A sled is at rest on a horizontal field. The sled has a mass of 21.6kg. A man exerts a horizontal force of 49.7N on the sled. As soon as the sled starts to move, a friction force of 13.8N acts on the sled.
a. What is the acceleration of the sled while the man is pushing the sled?
b. What is the acceleration of the sled just after the man stops pushing it?
F = 49.7 - 13.8 = 21.6 a
so
a = (449.7-13.8)/21.6
F = -13.8
a = - 13.8/21.6
To find the acceleration of the sled, we need to apply Newton's second law of motion, which states that the acceleration of an object is directly proportional to the net force acting on it and inversely proportional to its mass.
a. What is the acceleration of the sled while the man is pushing the sled?

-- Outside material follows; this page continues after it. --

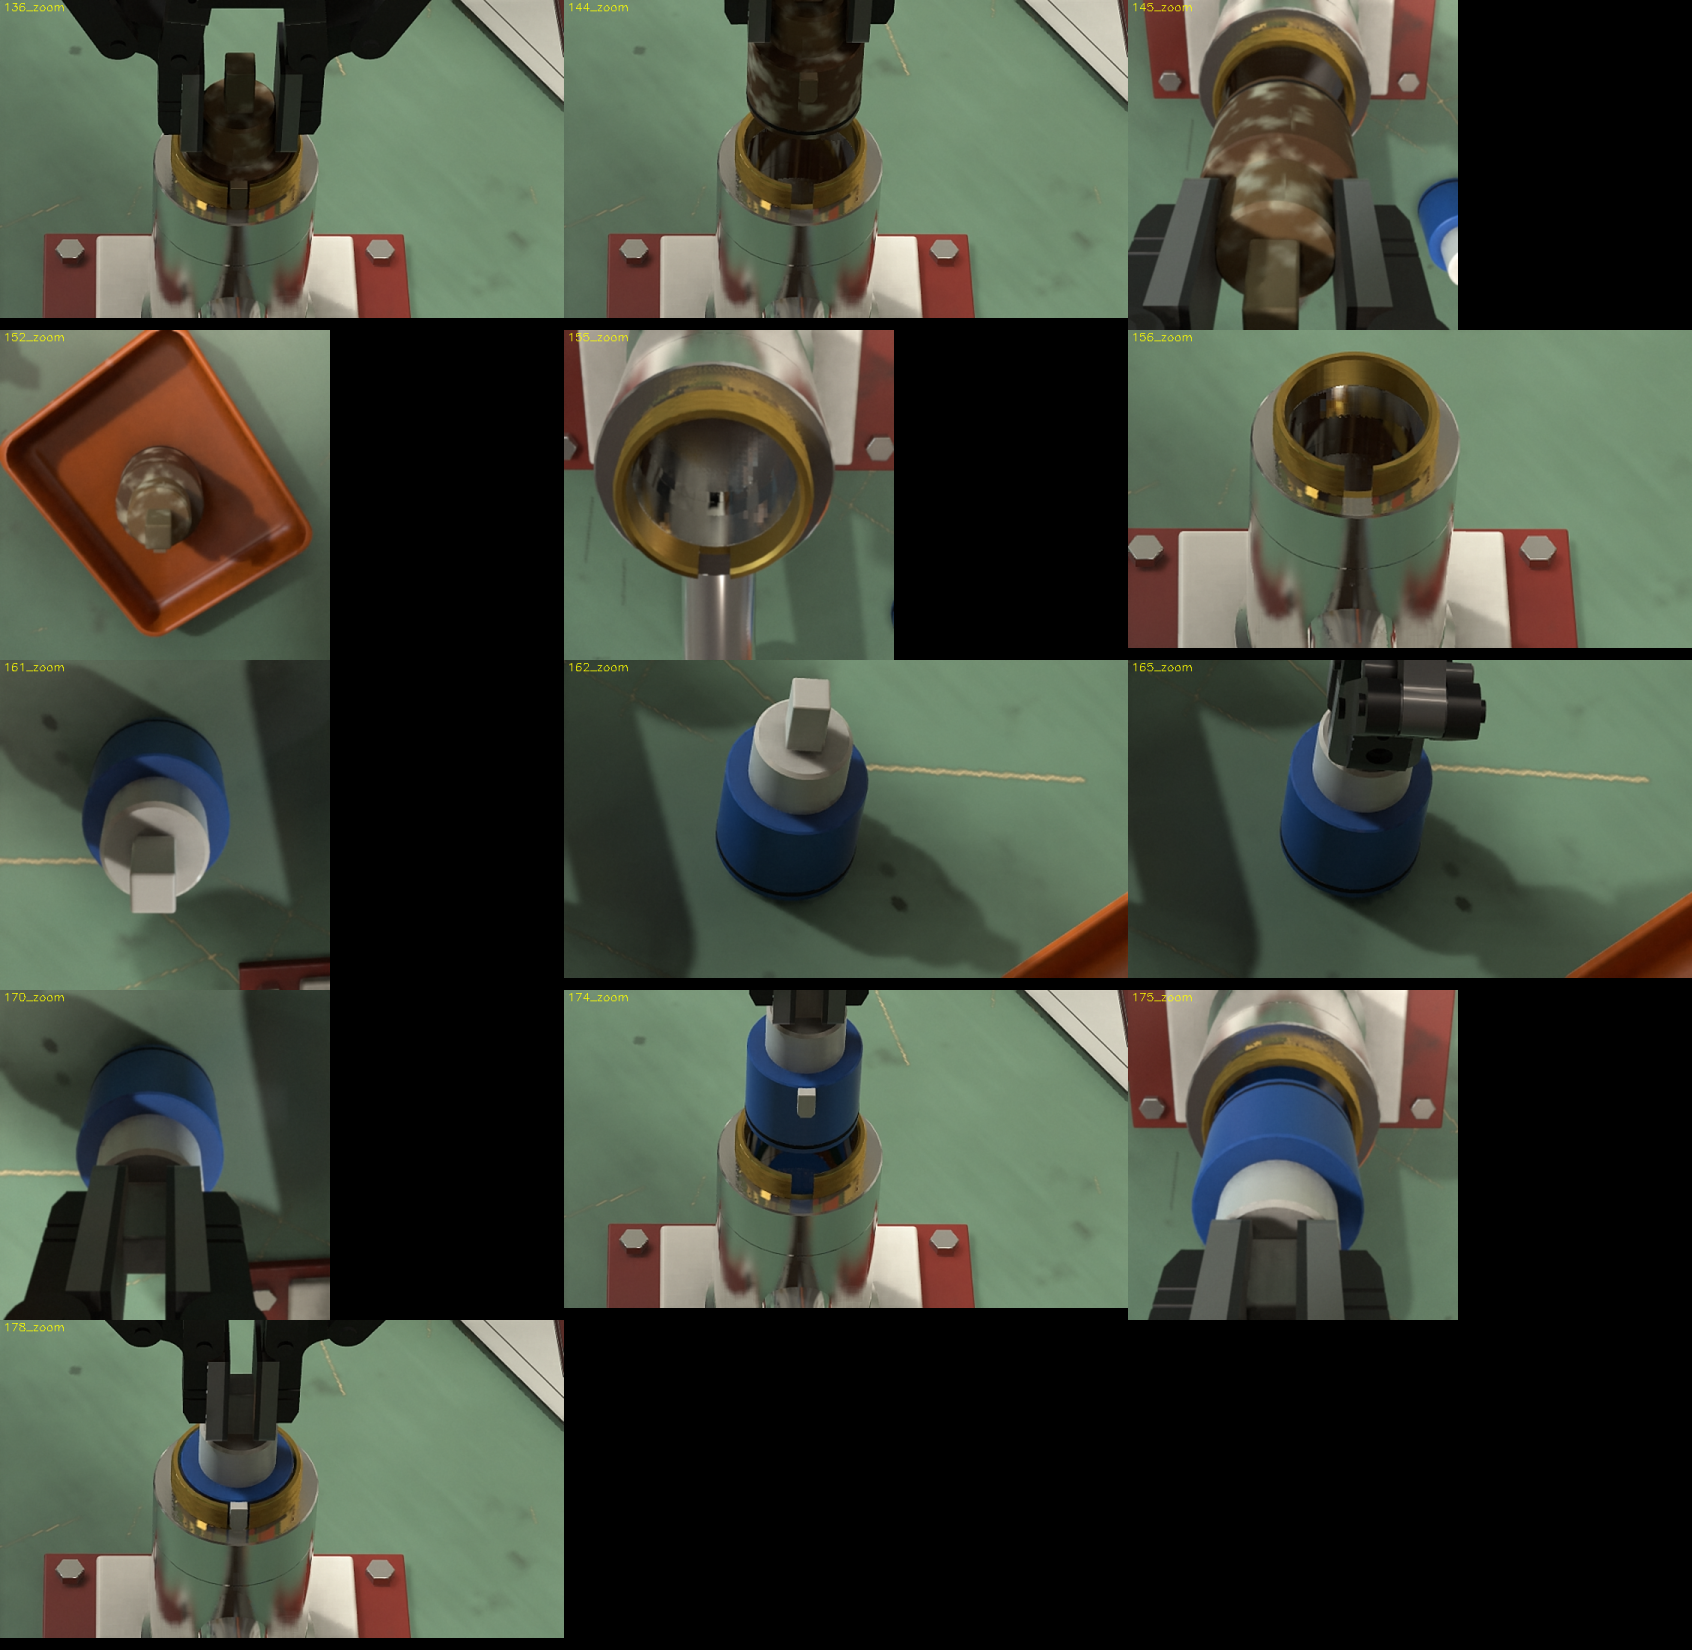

To calculate the net force acting on the sled, we need to subtract the force of friction from the force exerted by the man.
Net force = Force exerted - Force of friction
Net force = 49.7 N - 13.8 N
Net force = 35.9 N
Now we can calculate the acceleration of the sled using Newton's second law:
Acceleration = Net force / mass
Acceleration = 35.9 N / 21.6 kg
Acceleration ≈ 1.66 m/s^2
Therefore, the sled has an acceleration of approximately 1.66 m/s^2 while the man is pushing it.
b. What is the acceleration of the sled just after the man stops pushing it?
Once the man stops pushing the sled, the only force acting on it is the force of friction. Therefore, the net force is equal to the force of friction.
Net force = Force of friction = 13.8 N
Again, we can use Newton's second law to find the acceleration of the sled:
Acceleration = Net force / mass
Acceleration = 13.8 N / 21.6 kg
Acceleration ≈ 0.64 m/s^2
Therefore, the sled has an acceleration of approximately 0.64 m/s^2 just after the man stops pushing it.